Pittsburgh above Philly? I love Pittsburgh but that downtown has not come close to recovering as well as Philly has.
What is this based on? There’s just no way this list is accurate. This is saying Baltimore has basically fully recovered from the pandemic when almost everyone who goes there says that it’s basically a wasteland right now.
Pittsburgh above Philly? I love Pittsburgh but that downtown has not come close to recovering as well as Philly has.
Yeah, I'd have to look into the University of Toronto study more, but Center City District actually released a report just today indicating that average daily downtown population (including commuters and visitors) is now 76% of pre-pandemic levels, much higher than the UT number, even though they both apparently use cellphone location methodology. Stands to reason that a more focused, localized study is more recent and accurate, however:
Quote:
CCD’s other data source, Placer.ai, uses anonymized cellphone location data to estimate daily downtown foot traffic in a broader area from Vine Street to South Street, river to river. According to Placer.ai, Center City’s average daily population increased from a low of 113,600 in April 2020 to 326,000 in December 2022, which is 76% of the pre-pandemic December 2019 level.
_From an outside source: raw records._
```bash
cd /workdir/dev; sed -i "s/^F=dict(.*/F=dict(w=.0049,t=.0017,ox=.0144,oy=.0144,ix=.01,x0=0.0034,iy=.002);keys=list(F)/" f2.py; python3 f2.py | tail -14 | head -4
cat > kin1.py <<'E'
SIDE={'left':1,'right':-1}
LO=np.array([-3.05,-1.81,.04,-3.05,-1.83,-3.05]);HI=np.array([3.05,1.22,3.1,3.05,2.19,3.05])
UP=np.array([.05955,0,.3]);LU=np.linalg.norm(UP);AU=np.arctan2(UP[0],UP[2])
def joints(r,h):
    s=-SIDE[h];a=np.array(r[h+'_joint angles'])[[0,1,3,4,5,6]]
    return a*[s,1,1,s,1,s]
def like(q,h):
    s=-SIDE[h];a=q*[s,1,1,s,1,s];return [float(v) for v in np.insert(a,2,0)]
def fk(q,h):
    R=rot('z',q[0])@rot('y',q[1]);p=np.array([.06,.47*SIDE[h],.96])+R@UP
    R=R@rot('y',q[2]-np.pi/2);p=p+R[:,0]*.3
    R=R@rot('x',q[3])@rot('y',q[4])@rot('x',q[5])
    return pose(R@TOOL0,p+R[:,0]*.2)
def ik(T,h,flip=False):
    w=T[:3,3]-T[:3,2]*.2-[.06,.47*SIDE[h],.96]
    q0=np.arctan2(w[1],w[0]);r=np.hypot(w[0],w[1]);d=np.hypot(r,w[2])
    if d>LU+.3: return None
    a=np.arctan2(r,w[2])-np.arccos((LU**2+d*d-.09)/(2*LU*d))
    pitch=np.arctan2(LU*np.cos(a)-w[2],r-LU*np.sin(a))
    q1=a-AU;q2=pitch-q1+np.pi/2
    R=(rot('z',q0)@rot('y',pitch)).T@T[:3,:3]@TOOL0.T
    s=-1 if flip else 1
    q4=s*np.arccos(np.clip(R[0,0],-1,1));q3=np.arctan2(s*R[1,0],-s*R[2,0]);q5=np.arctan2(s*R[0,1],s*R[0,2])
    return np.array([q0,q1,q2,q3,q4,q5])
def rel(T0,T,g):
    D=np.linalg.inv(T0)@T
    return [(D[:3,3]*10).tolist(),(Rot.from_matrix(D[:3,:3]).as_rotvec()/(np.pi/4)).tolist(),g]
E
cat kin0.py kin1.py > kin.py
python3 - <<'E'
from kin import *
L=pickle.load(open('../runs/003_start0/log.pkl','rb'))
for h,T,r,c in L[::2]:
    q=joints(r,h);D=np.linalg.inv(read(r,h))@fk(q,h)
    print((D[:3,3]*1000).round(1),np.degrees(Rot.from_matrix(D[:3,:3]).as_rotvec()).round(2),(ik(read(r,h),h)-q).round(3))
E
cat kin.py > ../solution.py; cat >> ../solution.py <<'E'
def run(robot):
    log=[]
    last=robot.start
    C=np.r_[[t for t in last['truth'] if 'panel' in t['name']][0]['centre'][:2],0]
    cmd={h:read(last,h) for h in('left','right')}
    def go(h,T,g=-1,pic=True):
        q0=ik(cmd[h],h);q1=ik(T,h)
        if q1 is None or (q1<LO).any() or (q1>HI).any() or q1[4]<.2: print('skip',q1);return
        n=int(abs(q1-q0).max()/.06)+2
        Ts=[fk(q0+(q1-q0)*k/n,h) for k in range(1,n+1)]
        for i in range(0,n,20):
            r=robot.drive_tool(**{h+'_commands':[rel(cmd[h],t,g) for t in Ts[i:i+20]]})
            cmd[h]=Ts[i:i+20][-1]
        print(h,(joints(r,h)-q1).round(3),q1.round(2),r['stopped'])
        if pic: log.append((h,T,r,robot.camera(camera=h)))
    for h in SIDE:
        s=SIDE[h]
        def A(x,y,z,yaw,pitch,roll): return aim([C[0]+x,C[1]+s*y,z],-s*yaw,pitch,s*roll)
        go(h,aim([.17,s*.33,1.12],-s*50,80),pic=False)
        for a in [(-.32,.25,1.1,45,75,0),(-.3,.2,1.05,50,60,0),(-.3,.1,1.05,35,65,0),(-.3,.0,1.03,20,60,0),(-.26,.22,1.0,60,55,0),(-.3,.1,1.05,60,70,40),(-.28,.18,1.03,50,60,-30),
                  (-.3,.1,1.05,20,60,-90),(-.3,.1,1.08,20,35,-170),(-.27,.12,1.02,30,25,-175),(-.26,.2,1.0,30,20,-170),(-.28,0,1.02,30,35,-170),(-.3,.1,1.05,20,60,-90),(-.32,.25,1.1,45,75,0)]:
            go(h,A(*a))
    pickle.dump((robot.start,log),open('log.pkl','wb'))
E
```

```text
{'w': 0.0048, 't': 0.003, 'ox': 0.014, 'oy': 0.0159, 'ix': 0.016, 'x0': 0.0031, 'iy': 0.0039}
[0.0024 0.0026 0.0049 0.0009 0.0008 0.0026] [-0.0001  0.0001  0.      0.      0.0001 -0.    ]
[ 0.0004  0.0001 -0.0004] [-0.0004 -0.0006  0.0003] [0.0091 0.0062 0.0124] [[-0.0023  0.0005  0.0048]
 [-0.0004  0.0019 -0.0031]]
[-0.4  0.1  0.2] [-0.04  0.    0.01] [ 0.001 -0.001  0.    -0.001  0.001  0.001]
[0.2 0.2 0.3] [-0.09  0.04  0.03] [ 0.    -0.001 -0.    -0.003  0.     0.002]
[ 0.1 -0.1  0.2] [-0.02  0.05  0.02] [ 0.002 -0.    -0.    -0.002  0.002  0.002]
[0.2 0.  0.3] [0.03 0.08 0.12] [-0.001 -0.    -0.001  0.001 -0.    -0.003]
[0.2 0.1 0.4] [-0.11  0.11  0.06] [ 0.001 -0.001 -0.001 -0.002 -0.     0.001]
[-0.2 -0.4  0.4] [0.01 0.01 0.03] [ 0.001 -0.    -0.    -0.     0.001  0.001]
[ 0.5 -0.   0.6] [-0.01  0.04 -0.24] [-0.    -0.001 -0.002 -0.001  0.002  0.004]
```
Adding a historical note for non-Philadelphians reading Duderino's post above:
Vine Street, South Street and the Schuylkill and Delaware rivers are the boundaries of the original town of Philadelphia laid out by Thomas Holme for William Penn in 1682 and incorporated as a city in 1701. This is also the area we call "Center City." The Center City (business improvement) District is part of the Central Philadelphia Development Corporation; it provides extra cleaning, safety and visitor services in part of this territory, the part that includes most of the offices and shops. Property owners in this territory pay a property tax surcharge to fund the district.
The CCD's boundaries were drawn in 1987 to exclude the largely residential parts of Center City. The residential population of the CCD has nonetheless risen significantly since its creation, as both a number of older commercial buildings have been converted to apartments or condos and several all-new apartment and condo buildings have been built over the years since its creation. Those buildings include the tallest (599 feet) and second-tallest (~565 feet) residential buildings in the city, both of which welcomed their first residents last year. (Part of the building that housed the Philadelphia magazine offices until Jan. 14 was converted to apartments two years ago.)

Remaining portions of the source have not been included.